As the economy begins to recover, the government has to decide on a stable medium-term investment and consumption policy. So far it has been focusing on reviving output. That approach may now have reached its limits. There isn’t much more to be done, except by way of new investment.
But, along with production and investment, consumption, too, needs to be revived. This is a much more difficult proposition, made all the more so by the absence of a theoretical underpinning or framework.
All we have now is the plain vanilla Keynesianism of the “let them have money”. But that’s the equivalent of “lazy banking”. It is in this context that I draw attention to a now long forgotten theory.
A little while ago, Niranjan Rajadhyaksha, research director at the IDFC Institute, drew attention to a tweet from a student somewhere. The tweet reminded us of Milton Friedman’s Permanent Income Hypothesis, formulated in the mid-1950s.
The hypothesis is that in deciding their consumption people take a view on what they think their lifetime income will be, and adjust, or space out, their consumption accordingly. Thus artificial boosts to income — like cheap credit, tax cuts, and out-of-turn increments — will only have a temporary effect.
For a more permanent and lasting effect, you have to look at income expectations over a lifetime. This is a crucial insight for future policy.
A new kind of volatility
I had written last September about the new sociology of consumption in India. My proposition was that urbanisation has created a hybrid between a joint family and completely nuclear family.
The end result of this is that while income is now being earned largely by one member of the family, or at best two, costs that had been spread over many more income earners were now concentrated in just the one or two income earners.
Not just this. There has also been a massive increase in inelastic overheads imposed by health, education, communication, and entertainment. This has meant a new pattern of savings and expenditure, both declining.
This, in my view, has acquired a new salience post-2020 because income earned from jobs in the formal economy will now gradually form a smaller proportion than income earned from non-jobs, i.e. shall we say, consultancies. The Americans call it the gig economy where between 80 and 90 per cent of the income is earned from fees and not salaries.

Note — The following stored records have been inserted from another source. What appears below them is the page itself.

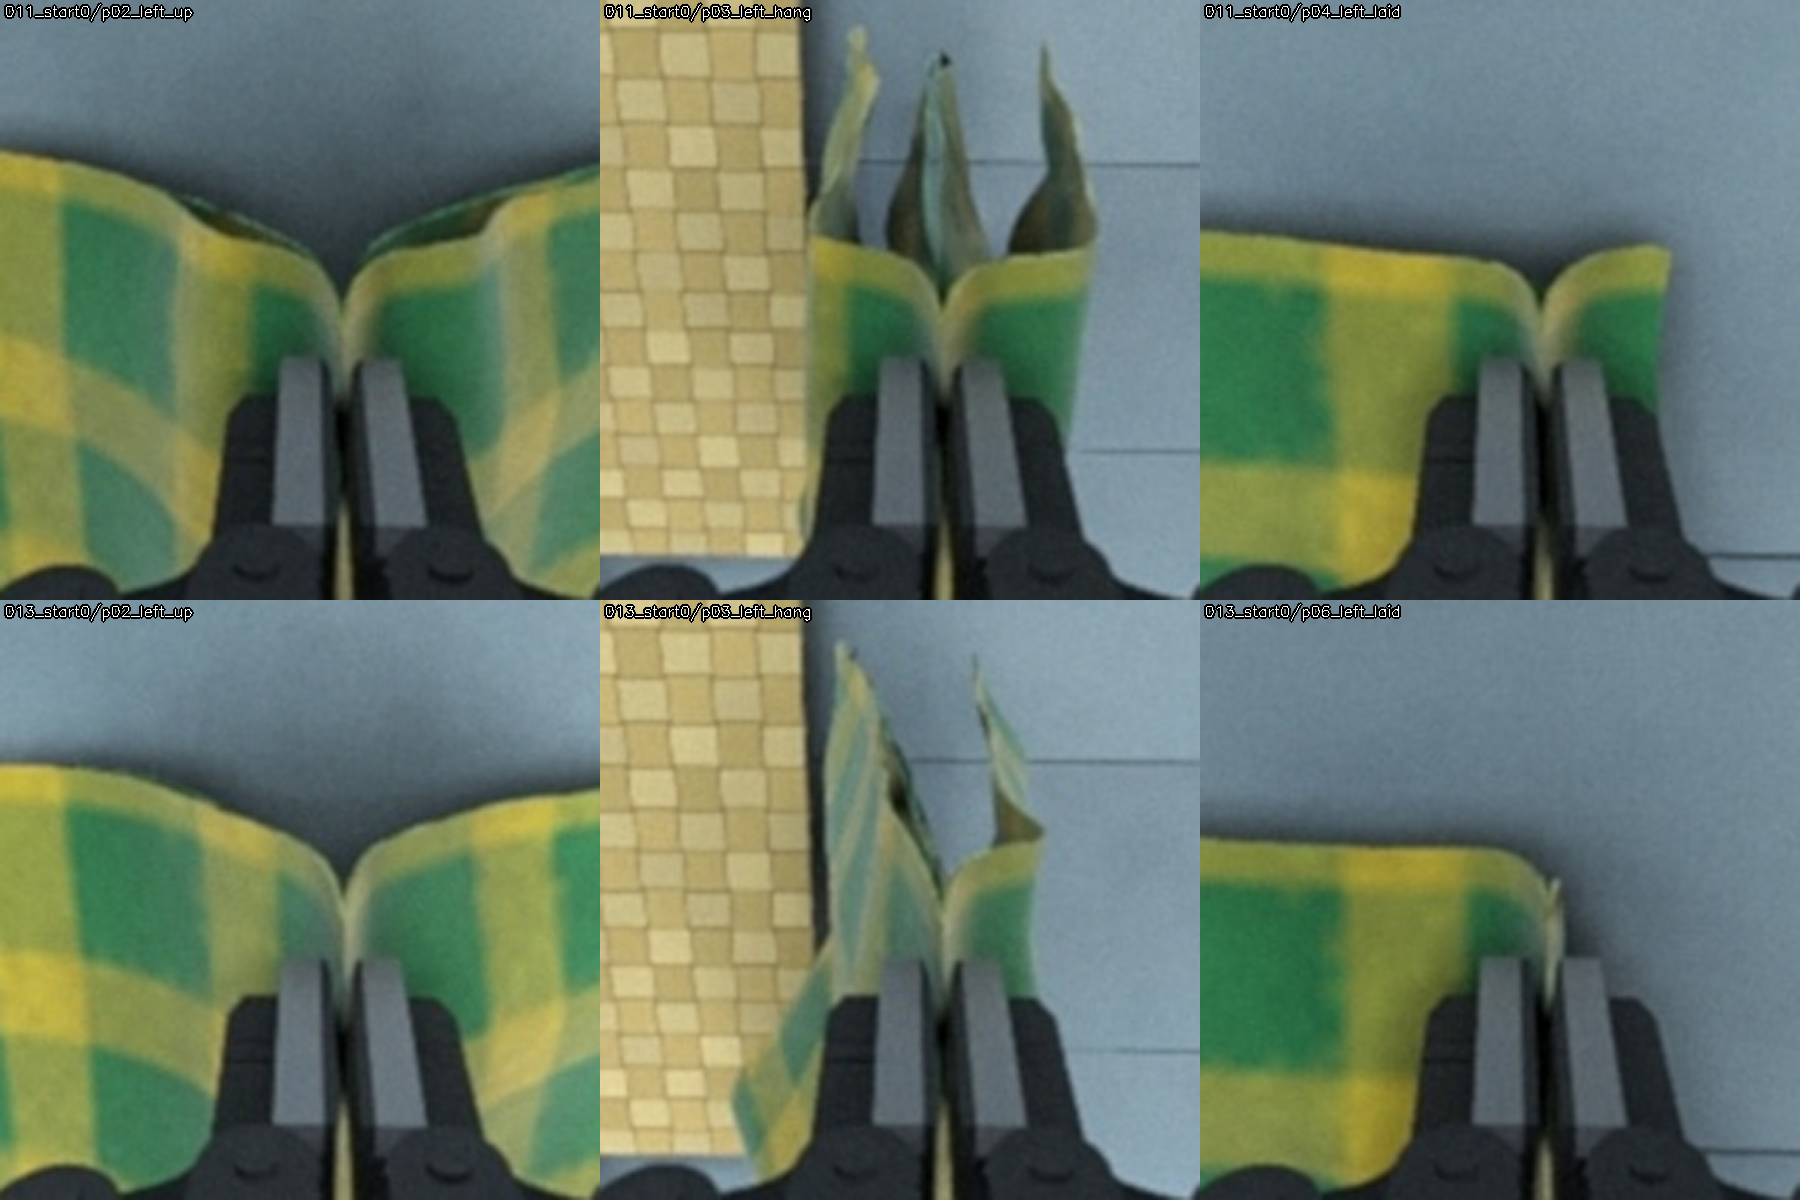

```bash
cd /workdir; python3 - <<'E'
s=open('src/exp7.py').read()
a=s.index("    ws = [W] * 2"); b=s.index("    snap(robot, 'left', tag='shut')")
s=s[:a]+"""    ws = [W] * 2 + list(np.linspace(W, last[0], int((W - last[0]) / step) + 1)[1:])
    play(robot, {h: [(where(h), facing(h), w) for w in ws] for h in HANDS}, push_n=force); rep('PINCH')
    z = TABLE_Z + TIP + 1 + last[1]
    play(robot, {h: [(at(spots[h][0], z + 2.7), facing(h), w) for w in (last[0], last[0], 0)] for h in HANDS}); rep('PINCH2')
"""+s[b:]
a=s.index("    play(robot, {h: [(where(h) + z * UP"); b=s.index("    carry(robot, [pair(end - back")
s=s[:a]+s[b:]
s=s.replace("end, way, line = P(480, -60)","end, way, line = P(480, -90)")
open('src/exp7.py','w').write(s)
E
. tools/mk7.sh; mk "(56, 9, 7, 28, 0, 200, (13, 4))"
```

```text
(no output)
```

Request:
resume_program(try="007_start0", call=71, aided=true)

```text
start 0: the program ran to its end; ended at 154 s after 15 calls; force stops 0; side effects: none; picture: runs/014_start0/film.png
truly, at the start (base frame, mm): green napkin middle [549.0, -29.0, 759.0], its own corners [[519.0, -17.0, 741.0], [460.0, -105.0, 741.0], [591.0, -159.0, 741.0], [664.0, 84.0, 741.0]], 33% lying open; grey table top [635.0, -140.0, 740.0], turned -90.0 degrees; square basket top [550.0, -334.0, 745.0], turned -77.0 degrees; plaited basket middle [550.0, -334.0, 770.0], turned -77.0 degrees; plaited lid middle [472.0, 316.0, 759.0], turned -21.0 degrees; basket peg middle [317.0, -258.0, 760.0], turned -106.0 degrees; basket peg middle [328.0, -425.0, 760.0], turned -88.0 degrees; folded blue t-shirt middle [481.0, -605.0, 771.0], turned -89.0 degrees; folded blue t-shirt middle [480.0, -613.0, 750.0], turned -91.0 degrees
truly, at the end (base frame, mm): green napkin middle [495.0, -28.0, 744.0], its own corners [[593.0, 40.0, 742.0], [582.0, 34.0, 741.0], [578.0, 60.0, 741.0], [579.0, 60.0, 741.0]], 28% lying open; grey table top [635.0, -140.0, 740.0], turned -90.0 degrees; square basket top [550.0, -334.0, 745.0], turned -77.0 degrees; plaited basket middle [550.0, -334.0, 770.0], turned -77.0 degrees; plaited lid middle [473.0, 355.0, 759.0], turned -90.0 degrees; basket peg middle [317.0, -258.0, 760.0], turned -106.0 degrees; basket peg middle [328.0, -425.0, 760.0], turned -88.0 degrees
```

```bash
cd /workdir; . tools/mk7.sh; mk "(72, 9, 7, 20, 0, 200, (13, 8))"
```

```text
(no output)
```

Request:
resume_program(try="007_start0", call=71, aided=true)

Given the level of competition in the labour markets, this exerts a downward pressure on incomes. This is what we have seen since 2011. This is what, in my perhaps limited understanding, explains the decline in the rate of GDP growth.
Just think about it. If your family income was not steady but depended on how many consultancies you got, what sort of view of lifetime income expectation would you form?
An income issue
This is not as bizarre a question as it sounds. In fact, it is the norm in the informal sector. Thus, of India’s 600 million income earners, as many as 550 million don’t earn a steady monthly income. They earn alright but only intermittently.
Some highly skilled people like doctors, lawyers, architects, sports persons, and other professionals earn a lot. But most others, including, say, small shopkeepers, earn very little.
And not just that: They are being joined daily by others whose incomes have plummeted. We are thus in a low-income, high-volatility trap. That is, we are back to the pre-Second World War era in the labour market.
In other words, the consumption problem is one of high volatility in incomes. Let me emphasise: It is not one of total income or its distribution. It is one of volatility.
This is the sea change that the virus and new technologies like artificial intelligence have — and will have — wrought in the next five years. This is the problem that policy has to tackle — how consumption can be increased on a secular basis when income is so volatile?
This leads to an even more fundamental question: Is it possible to eliminate or hugely dampen volatility? India’s political class has tried to do this by becoming the largest employer of low-productivity jobs. But the fiscal limits to that were reached long ago.
The correct answer may well lie in recognising that with the massive dilution or total absence of consumption-led growth, we are in for a prolonged or even permanent period of less than 7 per cent growth. If a third as usual comes from agriculture, what does it mean for the other two sectors?